Both studies called for further investigations of long-term cardiac consequences of COVID-19.
One observational study involved 100 patients with recent COVID-19 illness. Cardiac magnetic resonance (CMR) imaging revealed cardiac involvement in 78 patients and heart muscle inflammation in 60 patients, independent of pre-existing conditions.
The patients were identified from the University Hospital Frankfurt COVID-19 Registry from April to June. Researchers said 33 patients were severely ill and needed hospitalization, while two of the patients underwent mechanical ventilation.
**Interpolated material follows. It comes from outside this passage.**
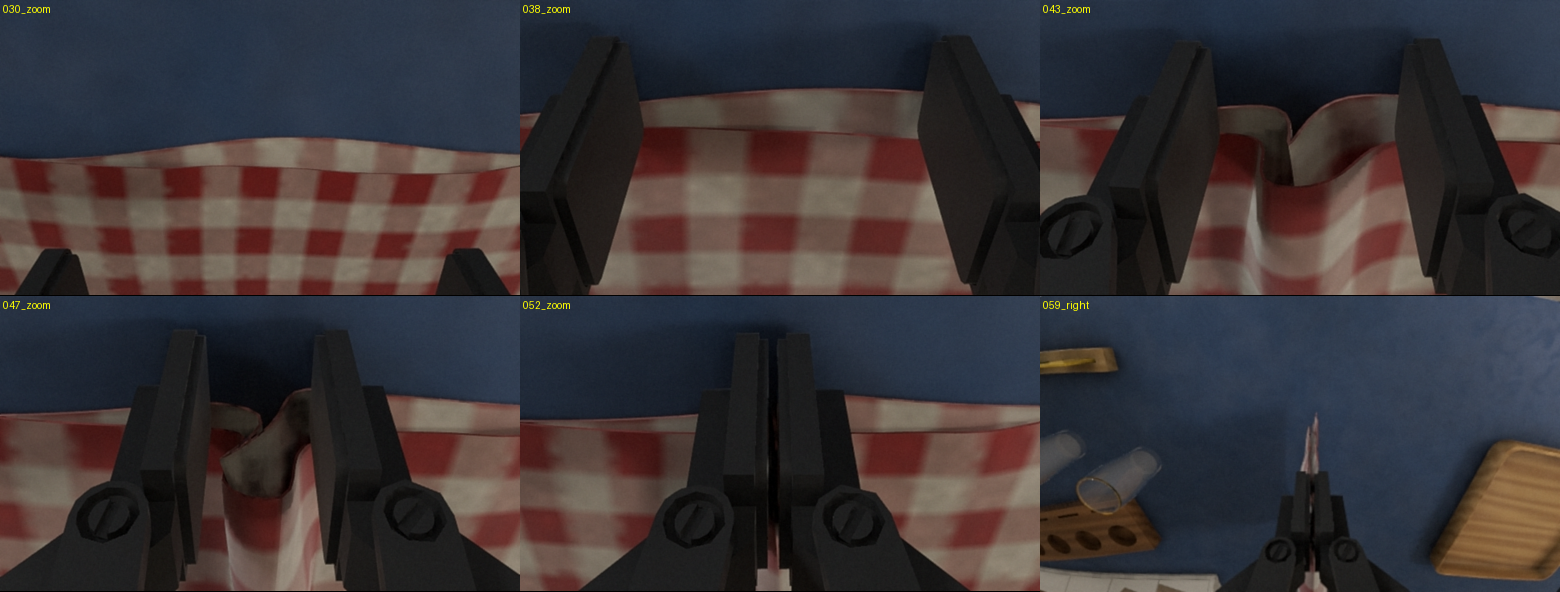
Detectable levels of troponin, a type of protein found in the muscles of the heart, were found in 71 patients, and high levels (indicating heart damage) were found in five patients. Biopsies of heart muscle tissue in patients with “severe findings” showed active inflammation, the study authors said.
In a second study involving autopsies from 39 COVID-19 cases, researchers found a presence of viral infection within the myocardium or the middle, muscular layer of the heart, in 24 patients.
The deceased patients were autopsied at the Institute of Legal Medicine at the University Medical Center Hamburg-Eppendorf from April 8 to 18.
The patients’ median age was 85 years, and pneumonia was listed as the cause of death for 90 percent of them. Study authors said current data show the presence of SARS-CoV-2 in heart tissue doesn’t necessarily cause an inflammatory reaction consistent with clinical myocarditis (an inflammation of the heart muscle).